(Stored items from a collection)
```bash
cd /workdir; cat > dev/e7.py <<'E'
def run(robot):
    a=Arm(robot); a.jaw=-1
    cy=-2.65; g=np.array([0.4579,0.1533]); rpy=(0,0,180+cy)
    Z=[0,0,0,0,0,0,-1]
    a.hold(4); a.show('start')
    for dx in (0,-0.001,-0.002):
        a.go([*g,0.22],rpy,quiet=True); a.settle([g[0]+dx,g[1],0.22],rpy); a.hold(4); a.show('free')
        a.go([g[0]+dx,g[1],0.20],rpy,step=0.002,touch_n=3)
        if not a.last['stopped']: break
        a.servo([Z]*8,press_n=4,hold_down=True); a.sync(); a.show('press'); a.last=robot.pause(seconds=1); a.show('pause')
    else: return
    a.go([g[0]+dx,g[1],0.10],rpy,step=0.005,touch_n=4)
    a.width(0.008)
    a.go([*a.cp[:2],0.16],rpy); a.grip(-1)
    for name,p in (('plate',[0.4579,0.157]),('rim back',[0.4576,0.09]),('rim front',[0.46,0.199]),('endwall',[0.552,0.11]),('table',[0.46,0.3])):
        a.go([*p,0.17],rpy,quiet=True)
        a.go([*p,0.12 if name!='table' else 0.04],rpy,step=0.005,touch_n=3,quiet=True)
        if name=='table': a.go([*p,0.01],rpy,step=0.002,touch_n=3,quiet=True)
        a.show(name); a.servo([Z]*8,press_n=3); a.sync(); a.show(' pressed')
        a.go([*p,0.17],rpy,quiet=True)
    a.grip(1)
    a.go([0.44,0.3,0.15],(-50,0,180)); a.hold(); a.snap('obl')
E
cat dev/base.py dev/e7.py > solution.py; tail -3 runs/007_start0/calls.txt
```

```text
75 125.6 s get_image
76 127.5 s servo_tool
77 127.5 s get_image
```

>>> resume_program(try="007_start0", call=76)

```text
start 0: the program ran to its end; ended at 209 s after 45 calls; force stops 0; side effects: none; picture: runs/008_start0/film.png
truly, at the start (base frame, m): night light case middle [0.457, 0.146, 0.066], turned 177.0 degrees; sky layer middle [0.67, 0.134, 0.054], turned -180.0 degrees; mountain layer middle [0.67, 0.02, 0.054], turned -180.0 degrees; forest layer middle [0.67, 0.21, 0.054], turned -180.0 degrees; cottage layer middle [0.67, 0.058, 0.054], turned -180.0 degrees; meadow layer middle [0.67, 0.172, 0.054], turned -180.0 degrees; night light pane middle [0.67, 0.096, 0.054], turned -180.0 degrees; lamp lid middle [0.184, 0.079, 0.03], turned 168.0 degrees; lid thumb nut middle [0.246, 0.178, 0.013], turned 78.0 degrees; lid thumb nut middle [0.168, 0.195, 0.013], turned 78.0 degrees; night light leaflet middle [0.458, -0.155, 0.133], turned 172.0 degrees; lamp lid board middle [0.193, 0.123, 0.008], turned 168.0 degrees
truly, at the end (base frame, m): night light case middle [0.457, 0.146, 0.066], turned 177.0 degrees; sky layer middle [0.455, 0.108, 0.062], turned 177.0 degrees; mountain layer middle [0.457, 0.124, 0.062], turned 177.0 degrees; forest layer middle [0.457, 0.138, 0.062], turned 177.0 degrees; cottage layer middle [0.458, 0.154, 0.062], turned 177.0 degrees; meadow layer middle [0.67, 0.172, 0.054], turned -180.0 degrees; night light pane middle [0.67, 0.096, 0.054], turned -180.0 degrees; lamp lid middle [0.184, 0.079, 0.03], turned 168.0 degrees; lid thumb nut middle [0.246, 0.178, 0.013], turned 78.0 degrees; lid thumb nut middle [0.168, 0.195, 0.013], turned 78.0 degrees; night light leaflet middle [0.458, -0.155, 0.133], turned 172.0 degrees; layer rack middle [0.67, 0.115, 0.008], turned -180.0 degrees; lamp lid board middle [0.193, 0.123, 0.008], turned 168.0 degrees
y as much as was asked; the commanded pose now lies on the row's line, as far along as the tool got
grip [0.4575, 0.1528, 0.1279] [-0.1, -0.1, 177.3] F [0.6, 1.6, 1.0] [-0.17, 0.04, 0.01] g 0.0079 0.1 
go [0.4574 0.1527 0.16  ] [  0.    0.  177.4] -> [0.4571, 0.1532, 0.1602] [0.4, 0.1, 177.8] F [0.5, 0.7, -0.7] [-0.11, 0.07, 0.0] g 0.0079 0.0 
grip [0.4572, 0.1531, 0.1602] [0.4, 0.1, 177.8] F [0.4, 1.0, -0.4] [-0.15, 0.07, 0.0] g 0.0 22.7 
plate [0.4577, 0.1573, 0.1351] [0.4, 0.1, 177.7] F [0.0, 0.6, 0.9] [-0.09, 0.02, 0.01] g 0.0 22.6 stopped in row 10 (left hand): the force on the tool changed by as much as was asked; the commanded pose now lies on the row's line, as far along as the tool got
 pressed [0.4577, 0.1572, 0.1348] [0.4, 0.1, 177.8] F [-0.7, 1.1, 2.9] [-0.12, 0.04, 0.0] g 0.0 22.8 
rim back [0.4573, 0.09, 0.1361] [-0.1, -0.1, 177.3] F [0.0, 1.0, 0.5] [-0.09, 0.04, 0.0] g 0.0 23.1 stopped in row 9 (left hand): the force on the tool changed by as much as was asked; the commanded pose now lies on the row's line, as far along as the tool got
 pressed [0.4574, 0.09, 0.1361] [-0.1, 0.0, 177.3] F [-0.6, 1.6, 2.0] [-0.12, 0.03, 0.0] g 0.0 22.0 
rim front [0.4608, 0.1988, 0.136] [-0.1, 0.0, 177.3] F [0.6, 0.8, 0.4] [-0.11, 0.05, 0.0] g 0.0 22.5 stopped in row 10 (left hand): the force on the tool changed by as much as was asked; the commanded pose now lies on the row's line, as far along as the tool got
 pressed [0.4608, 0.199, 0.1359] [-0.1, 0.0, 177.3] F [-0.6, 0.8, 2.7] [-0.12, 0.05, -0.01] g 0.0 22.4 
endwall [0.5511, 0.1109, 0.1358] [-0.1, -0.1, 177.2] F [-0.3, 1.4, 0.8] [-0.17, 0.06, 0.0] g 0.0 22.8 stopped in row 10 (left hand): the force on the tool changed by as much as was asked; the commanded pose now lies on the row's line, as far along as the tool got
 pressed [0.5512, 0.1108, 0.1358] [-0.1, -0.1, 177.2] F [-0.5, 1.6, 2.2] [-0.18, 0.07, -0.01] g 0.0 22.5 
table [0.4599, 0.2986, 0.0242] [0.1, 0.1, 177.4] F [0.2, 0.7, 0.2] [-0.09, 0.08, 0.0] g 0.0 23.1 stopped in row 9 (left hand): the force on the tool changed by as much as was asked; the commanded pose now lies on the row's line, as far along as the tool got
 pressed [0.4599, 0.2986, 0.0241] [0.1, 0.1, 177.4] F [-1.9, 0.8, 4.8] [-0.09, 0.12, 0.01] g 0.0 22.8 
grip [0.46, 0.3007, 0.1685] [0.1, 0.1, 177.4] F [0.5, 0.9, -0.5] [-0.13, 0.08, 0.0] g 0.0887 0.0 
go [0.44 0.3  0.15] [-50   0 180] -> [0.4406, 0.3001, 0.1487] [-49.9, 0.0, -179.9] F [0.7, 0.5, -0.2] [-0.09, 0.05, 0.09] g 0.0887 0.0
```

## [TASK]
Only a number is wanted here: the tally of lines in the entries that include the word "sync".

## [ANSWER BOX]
2